Richard_mccannRichard McCann is the author of Mother of Sorrows, a wonderful, quiet collection of interlocking short stories that describe the coming-of-age and subsequent life of a gay man. Richard's work has appeared in Plowshares, Tin House, The Atlantic Monthly, and many others, and his stories have been included in a number of anthologies. The recipient of a fellowship from the National Endowment for the Arts, he codirects the graduate program in creative writing at American University. He is currently working on a memoir entitled The Resurrectionist.

SE: In all the stories, your narrator is a gay man who has had great trouble dealing with his homosexuality and other aspects of his personality. His personality struggles have brought him much hardship, and perhaps these stories are about nothing so much as the narrator's pain. That's depressing. Am I right in finding some hope in the fact that the narrator has succeeded so thoroughly in parsing his feelings on paper and examining the difficult periods in his life? Is that indicative that perhaps he eventually finds some measure of stability?

RM: I don't know that I would say the stories are ultimately about "the narrator's pain," although certainly there are sorrows abounding in MOTHER OF SORROWS.  I'd say they are about the difficulties of establishing individual identity within a family, and, above all, that they are about loss.  The narrator's homosexuality is one way in which he experiences himself as an outsider and one way through which he discovers that family love is often fragile and even sometimes conditional, which goes in opposition to the sentimental notion that family love is unconditional--"the place that when you have to go there, they have to let you in."  But I think the narrator's homosexuality is a vehicle for a discovery that belongs to many people, gay or straight.  Does the narrator achieve a stability?  I don't know, Scott, though it's a good question.  In the end, he has certainly established for himself a kind of found family, which provides him (as it does others) with moments of great and surprising solace; and in the end, he's a survivor, albiet a provisional one.  Though are we all, for the moment, provisional survivors?  I like what Annie Dillard once wrote:  that we are all of us just "bivouaced" here.

SE: In "The Diarist," the narrator is looking back on when he was 11 and had a deep, unfulfilled longing to write in his diary during a summer trip with his father and brother. In the story, he is examining "all the things I never wrote down in my diary." Obviously, now, as an adult, he can finally fulfill that longing to write about the summer. What has changed in the narrator that he can now write about these things whereas when he was a teen the words would just not come?

RM: A great question. It wasn't until I was halfway done with that story that I realized that it was in some ways an exploration of the difficulties that I msyelf have sometimes faced as a writer and that sometimes slowed me in working on this book.  In "The Diarist," the narrator can't write in his diary, I think, because he has lived so long with secrets that he has no authentic self to write from.  Whenever he attempts to write, he discovers his own speechlessness--a speechlessness that's derived, I think, from the fact that he has constructed a "suitable" and "good" self, at the expense of a self that could tell its own truth.  In a sense, he doesn't exist yet.  But writing--for me, at least--is an act of calling onself into existence.  That was part of the work of MOTHER OF SORROWS.

SE: An irony in "My Brother in the Basement" is that while your narrator is gay and tormented by being in the closet, his brother is gay and out, and is still tormented, albeit in different ways. When you write, do you look for a solution to a dilemma like this, or do you just try to describe it as truthfully as possible?

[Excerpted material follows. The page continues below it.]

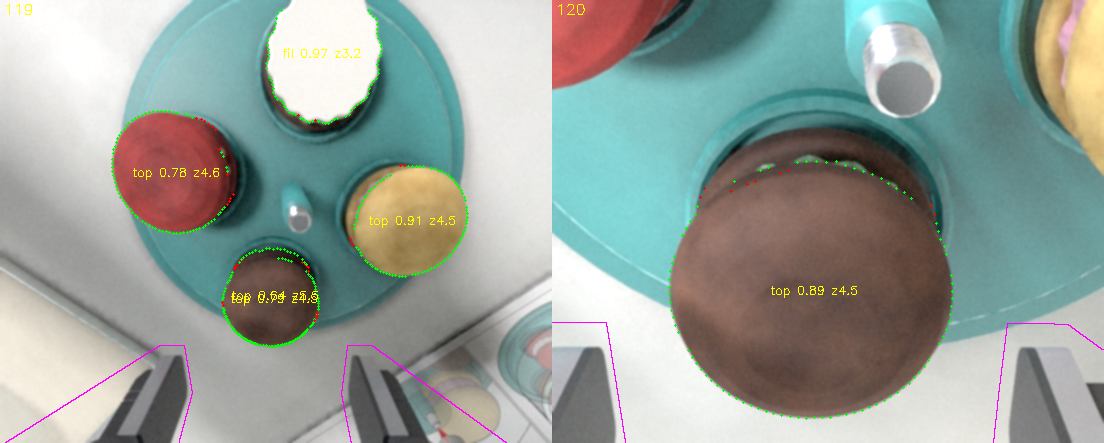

RM: I don't look for a solution to a dilemma like this; I try, as you imagine, to dramatize that dilemma as fully as possible, and with the full complexity that I believe life itself to possess.  My interest is in making my reader feel him or herself to be inside an experience--to feel the enormity and complexity of lived life--rather than to provide a solution to things that are ultimately solved by each person through the act of living one's own life. 

SE: In "The Universe, Concealed," you write that "all inquiries into the nature of the soul are essentially obsessive and autopsical." Why are we obsessed with slicing ourselves open?

RM: The narrator says this line in a way that's half--but only half--ironical, given that he and his best friend, Helen, are essentially (as you note) conducting autopsies on thier own lives and memories.  In "The Universe, Concealed," I was working with some Jewish texts and ways of thinking, some of which suggest that there are things we simply can not know--that we live with much that is concealed to us.  Still, I think we have the human urge to attempt to know what moves under the surface of things--under the surfaces of ourselves, for instance, and those around us--and as a writer, I know I have the habit, like many writers, of attempting to "get" at causation and motive.  In my own case, I often have this urge often feels obsessive, and, in a sense, it is autopsical, because it's the urge to construct answers about human character by looking back at what happened, just as a medical examiner tries to ascertain a story through the facts remaining.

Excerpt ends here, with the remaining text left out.